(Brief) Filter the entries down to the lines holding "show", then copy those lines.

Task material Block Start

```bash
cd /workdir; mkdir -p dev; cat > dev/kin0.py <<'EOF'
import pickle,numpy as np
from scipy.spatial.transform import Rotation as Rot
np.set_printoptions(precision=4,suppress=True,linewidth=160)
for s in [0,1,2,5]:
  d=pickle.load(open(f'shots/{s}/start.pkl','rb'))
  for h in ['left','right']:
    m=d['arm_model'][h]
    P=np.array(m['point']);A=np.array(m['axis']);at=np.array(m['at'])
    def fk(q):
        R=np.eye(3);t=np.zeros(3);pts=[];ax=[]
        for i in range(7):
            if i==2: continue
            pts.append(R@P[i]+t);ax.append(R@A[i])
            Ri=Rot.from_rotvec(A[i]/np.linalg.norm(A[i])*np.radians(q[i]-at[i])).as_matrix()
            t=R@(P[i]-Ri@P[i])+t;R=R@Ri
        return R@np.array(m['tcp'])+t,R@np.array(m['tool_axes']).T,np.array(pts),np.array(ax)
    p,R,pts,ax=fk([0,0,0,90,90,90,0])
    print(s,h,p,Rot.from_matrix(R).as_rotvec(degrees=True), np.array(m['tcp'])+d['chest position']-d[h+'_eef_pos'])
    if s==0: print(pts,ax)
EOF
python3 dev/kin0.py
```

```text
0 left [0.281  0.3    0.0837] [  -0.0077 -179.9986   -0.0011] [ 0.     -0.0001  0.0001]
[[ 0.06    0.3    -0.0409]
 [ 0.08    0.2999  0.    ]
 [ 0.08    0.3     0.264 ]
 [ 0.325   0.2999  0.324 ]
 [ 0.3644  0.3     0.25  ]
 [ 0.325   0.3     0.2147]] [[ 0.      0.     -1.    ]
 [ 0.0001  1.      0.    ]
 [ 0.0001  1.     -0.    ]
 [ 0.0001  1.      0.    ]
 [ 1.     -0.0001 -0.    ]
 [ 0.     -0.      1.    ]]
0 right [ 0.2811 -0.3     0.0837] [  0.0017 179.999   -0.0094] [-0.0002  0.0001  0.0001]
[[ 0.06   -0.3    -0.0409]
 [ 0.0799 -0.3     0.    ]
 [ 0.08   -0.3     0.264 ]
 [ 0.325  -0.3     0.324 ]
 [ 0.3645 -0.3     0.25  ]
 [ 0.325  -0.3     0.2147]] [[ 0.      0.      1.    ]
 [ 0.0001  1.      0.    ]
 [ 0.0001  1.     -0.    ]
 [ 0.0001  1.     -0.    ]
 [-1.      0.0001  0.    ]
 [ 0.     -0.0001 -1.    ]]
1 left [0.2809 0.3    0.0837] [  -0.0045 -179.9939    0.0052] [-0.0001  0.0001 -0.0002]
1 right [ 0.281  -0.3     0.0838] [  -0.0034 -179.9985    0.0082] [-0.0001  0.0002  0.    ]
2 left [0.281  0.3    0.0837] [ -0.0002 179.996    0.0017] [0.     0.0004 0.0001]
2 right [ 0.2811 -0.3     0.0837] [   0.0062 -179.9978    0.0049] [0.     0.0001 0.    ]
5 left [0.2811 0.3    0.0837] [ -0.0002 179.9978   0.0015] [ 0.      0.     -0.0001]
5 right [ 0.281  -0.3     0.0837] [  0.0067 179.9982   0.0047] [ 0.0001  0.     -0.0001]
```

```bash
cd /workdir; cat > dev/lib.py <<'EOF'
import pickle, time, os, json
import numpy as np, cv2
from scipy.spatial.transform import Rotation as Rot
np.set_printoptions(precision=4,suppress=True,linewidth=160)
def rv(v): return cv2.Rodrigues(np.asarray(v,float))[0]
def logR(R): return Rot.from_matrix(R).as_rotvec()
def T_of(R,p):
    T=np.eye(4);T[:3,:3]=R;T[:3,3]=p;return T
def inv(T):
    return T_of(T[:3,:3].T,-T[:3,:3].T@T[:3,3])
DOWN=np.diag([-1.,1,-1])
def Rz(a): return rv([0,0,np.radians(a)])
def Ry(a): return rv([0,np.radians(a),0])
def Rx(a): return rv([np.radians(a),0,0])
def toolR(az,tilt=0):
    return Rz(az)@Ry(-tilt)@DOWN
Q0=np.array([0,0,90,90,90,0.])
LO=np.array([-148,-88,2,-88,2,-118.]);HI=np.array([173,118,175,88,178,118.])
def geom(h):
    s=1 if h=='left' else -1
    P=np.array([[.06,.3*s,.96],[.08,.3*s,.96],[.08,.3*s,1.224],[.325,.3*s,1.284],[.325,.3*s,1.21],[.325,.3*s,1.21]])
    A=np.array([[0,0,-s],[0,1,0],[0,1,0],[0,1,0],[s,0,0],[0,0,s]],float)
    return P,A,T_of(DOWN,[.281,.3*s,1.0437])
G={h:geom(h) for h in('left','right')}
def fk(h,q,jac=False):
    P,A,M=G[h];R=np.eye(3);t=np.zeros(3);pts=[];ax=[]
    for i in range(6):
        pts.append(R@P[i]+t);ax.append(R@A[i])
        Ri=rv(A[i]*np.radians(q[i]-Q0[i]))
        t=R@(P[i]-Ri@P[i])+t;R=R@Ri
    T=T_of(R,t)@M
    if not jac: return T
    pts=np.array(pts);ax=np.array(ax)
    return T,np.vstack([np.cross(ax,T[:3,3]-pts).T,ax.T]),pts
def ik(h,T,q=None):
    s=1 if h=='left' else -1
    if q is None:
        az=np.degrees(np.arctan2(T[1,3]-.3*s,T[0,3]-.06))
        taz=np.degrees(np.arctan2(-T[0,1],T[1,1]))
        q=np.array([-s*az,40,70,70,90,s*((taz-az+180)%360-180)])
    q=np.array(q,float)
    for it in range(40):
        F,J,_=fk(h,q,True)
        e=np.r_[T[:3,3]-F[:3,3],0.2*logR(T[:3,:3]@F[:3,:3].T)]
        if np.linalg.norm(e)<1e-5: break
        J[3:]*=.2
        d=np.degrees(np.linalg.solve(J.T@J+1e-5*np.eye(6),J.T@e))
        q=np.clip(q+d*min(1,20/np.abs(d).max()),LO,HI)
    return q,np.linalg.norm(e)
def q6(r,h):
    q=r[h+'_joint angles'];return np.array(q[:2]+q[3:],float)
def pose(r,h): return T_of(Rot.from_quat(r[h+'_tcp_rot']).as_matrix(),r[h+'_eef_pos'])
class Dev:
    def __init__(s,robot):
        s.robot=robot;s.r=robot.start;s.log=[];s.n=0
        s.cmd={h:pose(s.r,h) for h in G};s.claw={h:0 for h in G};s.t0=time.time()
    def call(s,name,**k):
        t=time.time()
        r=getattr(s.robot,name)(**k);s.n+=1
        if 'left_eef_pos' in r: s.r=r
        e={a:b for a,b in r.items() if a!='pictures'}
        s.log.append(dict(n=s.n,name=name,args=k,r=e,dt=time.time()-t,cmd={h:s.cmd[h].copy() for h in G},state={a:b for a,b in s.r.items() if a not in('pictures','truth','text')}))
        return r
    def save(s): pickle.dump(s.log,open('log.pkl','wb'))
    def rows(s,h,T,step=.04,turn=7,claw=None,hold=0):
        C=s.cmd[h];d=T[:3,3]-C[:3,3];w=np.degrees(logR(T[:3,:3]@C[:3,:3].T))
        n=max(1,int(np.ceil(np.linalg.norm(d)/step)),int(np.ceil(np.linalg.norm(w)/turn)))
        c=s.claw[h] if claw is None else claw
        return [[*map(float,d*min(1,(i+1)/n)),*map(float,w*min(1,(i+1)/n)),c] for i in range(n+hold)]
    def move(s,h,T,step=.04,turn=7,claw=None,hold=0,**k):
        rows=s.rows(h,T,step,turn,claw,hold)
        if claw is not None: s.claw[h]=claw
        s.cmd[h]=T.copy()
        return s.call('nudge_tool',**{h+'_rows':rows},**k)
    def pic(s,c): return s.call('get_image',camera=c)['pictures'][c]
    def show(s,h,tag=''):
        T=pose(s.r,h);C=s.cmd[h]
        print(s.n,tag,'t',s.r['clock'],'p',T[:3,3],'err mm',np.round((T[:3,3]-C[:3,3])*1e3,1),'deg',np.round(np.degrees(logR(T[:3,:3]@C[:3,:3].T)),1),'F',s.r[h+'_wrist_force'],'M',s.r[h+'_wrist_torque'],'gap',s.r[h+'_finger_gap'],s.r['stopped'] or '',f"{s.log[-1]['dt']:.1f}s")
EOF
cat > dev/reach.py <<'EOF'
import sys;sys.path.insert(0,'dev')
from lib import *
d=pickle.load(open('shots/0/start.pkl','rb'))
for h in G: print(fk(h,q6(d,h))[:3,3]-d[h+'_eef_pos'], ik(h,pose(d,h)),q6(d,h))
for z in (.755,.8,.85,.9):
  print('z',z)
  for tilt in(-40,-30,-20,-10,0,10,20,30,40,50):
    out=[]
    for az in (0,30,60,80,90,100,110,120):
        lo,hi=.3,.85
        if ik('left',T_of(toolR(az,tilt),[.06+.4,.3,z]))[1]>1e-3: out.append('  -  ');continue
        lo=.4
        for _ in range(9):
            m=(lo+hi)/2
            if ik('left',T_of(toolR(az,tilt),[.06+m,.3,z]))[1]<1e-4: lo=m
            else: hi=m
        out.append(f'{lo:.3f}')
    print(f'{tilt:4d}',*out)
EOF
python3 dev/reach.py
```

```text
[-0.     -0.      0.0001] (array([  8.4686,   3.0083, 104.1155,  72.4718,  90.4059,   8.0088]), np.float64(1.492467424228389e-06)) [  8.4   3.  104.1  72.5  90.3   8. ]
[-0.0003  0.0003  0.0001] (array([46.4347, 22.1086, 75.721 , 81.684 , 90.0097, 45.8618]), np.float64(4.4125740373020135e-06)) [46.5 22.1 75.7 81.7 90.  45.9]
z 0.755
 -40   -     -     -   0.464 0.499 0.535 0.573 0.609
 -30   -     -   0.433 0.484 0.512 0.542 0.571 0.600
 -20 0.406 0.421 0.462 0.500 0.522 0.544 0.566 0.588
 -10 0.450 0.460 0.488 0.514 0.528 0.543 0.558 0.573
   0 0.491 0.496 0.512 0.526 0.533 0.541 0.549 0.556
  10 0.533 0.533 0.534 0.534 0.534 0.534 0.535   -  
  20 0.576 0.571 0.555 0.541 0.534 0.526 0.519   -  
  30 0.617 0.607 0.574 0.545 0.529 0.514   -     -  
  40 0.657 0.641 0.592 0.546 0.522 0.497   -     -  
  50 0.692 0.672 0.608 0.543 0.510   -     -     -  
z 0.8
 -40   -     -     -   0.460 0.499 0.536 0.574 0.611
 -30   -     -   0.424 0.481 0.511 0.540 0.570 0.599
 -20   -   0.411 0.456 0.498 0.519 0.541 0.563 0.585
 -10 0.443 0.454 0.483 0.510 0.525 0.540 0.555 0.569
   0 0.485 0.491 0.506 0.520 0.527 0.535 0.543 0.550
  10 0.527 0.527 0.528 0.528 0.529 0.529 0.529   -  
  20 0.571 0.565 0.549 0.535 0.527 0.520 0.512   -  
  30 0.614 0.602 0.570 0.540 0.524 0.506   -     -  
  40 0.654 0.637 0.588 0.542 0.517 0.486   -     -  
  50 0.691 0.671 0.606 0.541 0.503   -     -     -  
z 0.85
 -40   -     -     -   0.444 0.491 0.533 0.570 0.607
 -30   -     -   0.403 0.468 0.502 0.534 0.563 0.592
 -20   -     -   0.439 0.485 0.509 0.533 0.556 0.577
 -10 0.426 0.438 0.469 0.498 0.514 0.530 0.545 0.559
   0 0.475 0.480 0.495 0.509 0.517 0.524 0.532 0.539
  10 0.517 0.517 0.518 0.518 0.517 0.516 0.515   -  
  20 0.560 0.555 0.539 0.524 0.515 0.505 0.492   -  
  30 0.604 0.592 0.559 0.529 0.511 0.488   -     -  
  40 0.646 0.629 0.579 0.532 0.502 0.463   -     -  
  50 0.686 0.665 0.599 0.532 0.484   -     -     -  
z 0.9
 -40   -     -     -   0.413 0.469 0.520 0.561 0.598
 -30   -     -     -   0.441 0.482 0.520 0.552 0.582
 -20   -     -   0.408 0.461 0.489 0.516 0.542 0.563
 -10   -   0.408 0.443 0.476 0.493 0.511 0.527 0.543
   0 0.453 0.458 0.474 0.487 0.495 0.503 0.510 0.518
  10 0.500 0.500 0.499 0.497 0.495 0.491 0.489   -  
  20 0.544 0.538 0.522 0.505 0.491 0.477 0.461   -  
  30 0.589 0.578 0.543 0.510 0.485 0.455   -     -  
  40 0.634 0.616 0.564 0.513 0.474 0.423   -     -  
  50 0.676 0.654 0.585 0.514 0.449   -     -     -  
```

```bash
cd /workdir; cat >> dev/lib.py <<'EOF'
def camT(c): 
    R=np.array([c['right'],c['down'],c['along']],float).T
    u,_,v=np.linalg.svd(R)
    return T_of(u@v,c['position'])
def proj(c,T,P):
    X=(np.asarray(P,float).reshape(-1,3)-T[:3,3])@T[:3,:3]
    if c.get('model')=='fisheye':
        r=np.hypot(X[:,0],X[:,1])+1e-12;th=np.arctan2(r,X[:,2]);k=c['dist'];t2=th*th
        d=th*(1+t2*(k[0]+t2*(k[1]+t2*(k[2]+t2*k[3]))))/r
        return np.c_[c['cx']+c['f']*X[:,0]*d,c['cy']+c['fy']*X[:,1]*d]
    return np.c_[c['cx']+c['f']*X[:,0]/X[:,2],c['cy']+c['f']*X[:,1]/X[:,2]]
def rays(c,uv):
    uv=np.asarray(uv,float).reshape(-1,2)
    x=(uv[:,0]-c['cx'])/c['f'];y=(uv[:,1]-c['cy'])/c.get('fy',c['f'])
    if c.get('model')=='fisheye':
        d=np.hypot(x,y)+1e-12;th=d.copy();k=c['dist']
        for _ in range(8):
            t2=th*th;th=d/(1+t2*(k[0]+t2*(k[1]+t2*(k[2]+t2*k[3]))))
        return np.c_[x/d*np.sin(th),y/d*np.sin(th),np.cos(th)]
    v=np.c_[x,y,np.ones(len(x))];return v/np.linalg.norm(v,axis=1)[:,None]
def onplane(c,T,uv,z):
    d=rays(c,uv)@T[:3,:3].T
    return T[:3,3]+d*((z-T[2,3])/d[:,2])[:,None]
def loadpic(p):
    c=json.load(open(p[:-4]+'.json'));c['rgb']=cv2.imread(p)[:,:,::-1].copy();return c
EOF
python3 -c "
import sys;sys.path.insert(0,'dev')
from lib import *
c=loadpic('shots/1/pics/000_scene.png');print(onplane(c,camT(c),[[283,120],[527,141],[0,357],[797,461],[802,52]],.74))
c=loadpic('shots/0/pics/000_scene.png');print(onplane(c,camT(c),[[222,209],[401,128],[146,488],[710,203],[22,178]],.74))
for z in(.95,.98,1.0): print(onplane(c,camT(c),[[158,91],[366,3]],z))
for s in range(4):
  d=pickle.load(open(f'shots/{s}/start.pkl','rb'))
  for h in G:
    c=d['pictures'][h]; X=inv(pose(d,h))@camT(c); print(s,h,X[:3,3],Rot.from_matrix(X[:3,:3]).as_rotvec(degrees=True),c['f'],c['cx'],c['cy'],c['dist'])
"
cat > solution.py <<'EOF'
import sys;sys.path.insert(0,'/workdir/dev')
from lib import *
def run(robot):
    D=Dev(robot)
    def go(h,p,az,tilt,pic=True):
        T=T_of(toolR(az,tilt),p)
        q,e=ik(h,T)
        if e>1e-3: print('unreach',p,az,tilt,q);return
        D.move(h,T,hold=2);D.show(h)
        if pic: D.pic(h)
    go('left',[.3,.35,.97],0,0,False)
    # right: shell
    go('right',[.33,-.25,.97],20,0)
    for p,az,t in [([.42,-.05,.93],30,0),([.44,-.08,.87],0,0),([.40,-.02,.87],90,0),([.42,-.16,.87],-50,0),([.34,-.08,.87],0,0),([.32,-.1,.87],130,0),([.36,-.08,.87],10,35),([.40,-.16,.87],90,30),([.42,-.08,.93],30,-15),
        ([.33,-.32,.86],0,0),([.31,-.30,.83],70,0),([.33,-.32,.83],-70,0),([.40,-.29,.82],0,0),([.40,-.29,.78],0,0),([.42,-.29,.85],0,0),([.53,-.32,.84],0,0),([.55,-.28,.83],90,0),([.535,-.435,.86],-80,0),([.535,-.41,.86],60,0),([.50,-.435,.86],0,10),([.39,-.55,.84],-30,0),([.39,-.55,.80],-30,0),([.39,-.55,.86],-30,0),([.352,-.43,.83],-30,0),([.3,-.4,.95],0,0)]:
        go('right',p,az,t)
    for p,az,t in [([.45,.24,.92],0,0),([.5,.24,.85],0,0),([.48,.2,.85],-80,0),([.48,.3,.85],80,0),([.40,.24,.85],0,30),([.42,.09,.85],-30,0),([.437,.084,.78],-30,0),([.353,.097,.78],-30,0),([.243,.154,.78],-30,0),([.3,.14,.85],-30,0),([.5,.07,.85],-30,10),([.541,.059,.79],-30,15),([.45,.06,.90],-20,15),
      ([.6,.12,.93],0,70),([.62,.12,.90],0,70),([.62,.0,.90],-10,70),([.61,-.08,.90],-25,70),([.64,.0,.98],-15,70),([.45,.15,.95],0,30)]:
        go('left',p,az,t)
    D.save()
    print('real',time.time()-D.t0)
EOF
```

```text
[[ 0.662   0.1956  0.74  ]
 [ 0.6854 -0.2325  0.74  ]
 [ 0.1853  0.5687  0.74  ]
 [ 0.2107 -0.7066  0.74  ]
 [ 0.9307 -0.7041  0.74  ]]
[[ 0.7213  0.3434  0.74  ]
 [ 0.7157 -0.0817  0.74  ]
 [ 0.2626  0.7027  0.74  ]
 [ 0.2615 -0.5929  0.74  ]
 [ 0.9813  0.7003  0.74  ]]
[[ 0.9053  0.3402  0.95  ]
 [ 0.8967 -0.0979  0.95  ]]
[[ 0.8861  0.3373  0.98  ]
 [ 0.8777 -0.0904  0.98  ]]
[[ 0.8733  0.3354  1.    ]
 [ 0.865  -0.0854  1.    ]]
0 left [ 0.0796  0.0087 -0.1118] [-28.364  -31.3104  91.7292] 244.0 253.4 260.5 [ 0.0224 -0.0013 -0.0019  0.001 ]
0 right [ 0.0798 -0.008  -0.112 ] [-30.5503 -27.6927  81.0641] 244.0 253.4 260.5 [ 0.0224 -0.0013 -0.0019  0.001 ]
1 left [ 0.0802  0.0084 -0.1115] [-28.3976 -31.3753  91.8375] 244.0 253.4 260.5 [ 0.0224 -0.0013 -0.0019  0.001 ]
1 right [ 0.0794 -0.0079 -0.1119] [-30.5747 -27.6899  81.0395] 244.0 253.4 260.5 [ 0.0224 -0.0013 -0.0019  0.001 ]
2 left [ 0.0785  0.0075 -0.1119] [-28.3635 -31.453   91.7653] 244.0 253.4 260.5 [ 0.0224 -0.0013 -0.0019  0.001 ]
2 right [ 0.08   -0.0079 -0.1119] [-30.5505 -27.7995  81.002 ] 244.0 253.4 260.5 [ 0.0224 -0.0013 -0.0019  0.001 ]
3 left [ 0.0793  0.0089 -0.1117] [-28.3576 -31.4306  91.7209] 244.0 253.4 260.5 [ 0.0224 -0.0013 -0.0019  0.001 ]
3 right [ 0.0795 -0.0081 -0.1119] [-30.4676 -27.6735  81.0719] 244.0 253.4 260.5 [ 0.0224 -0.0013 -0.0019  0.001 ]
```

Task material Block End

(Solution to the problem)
    def show(s,h,tag=''):
        D.move(h,T,hold=2);D.show(h)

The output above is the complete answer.